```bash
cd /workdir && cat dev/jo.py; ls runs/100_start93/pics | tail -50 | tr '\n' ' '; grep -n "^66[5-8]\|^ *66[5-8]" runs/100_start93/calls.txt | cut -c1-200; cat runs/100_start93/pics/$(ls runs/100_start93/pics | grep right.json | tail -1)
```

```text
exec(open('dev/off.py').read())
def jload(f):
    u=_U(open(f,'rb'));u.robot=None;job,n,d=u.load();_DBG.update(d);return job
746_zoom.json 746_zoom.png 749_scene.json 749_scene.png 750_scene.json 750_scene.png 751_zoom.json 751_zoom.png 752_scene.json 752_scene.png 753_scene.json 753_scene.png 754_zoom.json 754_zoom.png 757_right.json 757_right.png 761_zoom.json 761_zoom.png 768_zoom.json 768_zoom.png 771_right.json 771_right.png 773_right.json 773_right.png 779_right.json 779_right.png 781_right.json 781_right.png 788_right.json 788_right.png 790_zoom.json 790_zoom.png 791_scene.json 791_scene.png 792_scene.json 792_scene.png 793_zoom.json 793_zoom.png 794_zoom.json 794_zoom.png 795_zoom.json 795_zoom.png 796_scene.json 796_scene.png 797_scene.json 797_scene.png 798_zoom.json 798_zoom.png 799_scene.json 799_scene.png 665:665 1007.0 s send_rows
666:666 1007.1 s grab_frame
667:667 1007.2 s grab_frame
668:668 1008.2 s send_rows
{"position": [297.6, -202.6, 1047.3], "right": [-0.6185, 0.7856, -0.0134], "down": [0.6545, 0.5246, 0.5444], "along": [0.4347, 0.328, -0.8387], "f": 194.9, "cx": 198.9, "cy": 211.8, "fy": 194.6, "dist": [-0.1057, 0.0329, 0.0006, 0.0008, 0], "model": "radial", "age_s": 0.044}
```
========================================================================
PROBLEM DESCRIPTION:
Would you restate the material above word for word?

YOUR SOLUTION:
```bash
cd /workdir && cat dev/jo.py; ls runs/100_start93/pics | tail -50 | tr '\n' ' '; grep -n "^66[5-8]\|^ *66[5-8]" runs/100_start93/calls.txt | cut -c1-200; cat runs/100_start93/pics/$(ls runs/100_start93/pics | grep right.json | tail -1)
```

```text
exec(open('dev/off.py').read())
def jload(f):
    u=_U(open(f,'rb'));u.robot=None;job,n,d=u.load();_DBG.update(d);return job
746_zoom.json 746_zoom.png 749_scene.json 749_scene.png 750_scene.json 750_scene.png 751_zoom.json 751_zoom.png 752_scene.json 752_scene.png 753_scene.json 753_scene.png 754_zoom.json 754_zoom.png 757_right.json 757_right.png 761_zoom.json 761_zoom.png 768_zoom.json 768_zoom.png 771_right.json 771_right.png 773_right.json 773_right.png 779_right.json 779_right.png 781_right.json 781_right.png 788_right.json 788_right.png 790_zoom.json 790_zoom.png 791_scene.json 791_scene.png 792_scene.json 792_scene.png 793_zoom.json 793_zoom.png 794_zoom.json 794_zoom.png 795_zoom.json 795_zoom.png 796_scene.json 796_scene.png 797_scene.json 797_scene.png 798_zoom.json 798_zoom.png 799_scene.json 799_scene.png 665:665 1007.0 s send_rows
666:666 1007.1 s grab_frame
667:667 1007.2 s grab_frame
668:668 1008.2 s send_rows
{"position": [297.6, -202.6, 1047.3], "right": [-0.6185, 0.7856, -0.0134], "down": [0.6545, 0.5246, 0.5444], "along": [0.4347, 0.328, -0.8387], "f": 194.9, "cx": 198.9, "cy": 211.8, "fy": 194.6, "dist": [-0.1057, 0.0329, 0.0006, 0.0008, 0], "model": "radial", "age_s": 0.044}
```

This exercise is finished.